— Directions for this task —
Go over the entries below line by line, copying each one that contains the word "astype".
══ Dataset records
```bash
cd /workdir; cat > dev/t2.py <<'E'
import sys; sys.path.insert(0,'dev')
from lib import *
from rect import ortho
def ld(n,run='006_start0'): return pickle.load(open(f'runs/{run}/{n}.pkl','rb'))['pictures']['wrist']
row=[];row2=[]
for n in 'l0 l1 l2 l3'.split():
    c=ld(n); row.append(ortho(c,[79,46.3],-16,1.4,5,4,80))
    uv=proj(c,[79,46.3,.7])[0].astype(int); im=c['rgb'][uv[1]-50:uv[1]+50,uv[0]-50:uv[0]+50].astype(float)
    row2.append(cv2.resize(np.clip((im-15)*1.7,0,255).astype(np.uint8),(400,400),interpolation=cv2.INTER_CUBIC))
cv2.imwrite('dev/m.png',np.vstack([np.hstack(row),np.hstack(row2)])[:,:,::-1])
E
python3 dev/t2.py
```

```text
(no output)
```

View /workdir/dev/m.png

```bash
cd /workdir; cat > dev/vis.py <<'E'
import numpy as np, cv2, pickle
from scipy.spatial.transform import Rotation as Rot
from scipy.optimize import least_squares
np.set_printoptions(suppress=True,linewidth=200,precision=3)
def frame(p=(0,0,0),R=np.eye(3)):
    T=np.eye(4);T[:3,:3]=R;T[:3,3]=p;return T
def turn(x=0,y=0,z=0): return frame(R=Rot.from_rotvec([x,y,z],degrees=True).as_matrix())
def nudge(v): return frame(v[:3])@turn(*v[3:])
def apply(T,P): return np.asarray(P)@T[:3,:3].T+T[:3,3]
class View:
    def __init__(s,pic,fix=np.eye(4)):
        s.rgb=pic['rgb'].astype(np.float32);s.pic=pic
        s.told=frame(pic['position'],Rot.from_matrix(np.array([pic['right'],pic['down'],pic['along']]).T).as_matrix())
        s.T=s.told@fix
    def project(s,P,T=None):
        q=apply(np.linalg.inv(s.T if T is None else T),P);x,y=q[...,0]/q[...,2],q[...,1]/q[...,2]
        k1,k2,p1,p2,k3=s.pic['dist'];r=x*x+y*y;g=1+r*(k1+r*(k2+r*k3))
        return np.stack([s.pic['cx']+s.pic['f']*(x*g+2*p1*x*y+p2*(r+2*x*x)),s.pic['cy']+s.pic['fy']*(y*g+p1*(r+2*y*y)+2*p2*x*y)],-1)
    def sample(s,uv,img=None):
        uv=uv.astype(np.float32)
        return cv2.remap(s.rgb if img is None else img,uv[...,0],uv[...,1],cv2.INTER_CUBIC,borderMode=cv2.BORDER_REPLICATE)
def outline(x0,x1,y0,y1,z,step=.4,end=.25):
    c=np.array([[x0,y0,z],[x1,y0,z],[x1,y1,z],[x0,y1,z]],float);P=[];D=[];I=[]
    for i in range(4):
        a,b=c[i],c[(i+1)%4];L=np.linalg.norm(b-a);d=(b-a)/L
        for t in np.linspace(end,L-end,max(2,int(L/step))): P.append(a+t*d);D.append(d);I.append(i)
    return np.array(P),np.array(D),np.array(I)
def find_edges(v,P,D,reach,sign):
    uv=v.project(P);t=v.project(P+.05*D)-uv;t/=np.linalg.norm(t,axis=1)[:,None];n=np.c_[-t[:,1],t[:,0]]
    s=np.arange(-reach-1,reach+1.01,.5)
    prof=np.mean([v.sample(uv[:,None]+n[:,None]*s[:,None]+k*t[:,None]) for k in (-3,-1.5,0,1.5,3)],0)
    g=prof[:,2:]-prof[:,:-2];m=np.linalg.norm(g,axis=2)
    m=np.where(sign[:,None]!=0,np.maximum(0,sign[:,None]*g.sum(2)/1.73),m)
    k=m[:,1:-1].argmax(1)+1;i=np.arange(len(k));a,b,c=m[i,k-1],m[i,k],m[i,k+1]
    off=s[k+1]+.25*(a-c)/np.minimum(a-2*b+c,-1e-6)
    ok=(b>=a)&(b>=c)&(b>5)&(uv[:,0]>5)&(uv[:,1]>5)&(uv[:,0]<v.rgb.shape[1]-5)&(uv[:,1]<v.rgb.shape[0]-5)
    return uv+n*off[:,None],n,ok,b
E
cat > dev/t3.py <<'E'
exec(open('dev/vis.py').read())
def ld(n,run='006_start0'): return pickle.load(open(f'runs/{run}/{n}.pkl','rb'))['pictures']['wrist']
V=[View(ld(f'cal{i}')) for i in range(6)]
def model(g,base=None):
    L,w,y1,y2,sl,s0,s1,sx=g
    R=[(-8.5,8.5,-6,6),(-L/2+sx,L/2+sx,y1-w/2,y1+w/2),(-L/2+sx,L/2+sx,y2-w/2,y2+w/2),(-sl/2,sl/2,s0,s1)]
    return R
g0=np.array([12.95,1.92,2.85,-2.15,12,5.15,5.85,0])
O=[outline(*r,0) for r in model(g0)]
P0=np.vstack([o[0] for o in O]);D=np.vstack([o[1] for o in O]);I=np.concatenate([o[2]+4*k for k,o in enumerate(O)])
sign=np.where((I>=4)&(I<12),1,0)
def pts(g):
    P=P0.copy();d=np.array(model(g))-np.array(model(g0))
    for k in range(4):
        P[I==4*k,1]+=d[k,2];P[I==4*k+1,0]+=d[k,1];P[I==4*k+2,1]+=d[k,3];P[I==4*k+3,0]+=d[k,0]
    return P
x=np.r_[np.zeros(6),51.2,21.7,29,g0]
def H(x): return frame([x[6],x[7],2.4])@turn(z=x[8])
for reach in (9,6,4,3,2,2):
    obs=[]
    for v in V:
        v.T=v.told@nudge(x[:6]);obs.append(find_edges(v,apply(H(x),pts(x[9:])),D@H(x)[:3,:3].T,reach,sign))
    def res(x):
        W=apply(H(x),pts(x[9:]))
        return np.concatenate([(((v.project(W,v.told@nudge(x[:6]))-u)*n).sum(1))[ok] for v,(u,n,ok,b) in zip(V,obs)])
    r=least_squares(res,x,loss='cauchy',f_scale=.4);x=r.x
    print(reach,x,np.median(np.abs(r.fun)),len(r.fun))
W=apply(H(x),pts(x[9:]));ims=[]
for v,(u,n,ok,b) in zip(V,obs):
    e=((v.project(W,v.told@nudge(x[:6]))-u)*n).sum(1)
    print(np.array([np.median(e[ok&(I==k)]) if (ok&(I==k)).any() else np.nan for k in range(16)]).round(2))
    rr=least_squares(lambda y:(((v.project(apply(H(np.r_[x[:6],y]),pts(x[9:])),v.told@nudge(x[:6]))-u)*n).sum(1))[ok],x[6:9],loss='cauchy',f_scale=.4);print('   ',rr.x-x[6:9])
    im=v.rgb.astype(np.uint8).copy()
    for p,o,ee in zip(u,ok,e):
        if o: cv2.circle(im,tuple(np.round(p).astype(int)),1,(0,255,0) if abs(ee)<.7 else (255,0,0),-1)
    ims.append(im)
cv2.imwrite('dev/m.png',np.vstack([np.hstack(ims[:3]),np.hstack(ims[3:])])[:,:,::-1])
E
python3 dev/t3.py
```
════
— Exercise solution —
    uv=proj(c,[79,46.3,.7])[0].astype(int); im=c['rgb'][uv[1]-50:uv[1]+50,uv[0]-50:uv[0]+50].astype(float)
    row2.append(cv2.resize(np.clip((im-15)*1.7,0,255).astype(np.uint8),(400,400),interpolation=cv2.INTER_CUBIC))
        s.rgb=pic['rgb'].astype(np.float32);s.pic=pic
        uv=uv.astype(np.float32)
    im=v.rgb.astype(np.uint8).copy()
        if o: cv2.circle(im,tuple(np.round(p).astype(int)),1,(0,255,0) if abs(ee)<.7 else (255,0,0),-1)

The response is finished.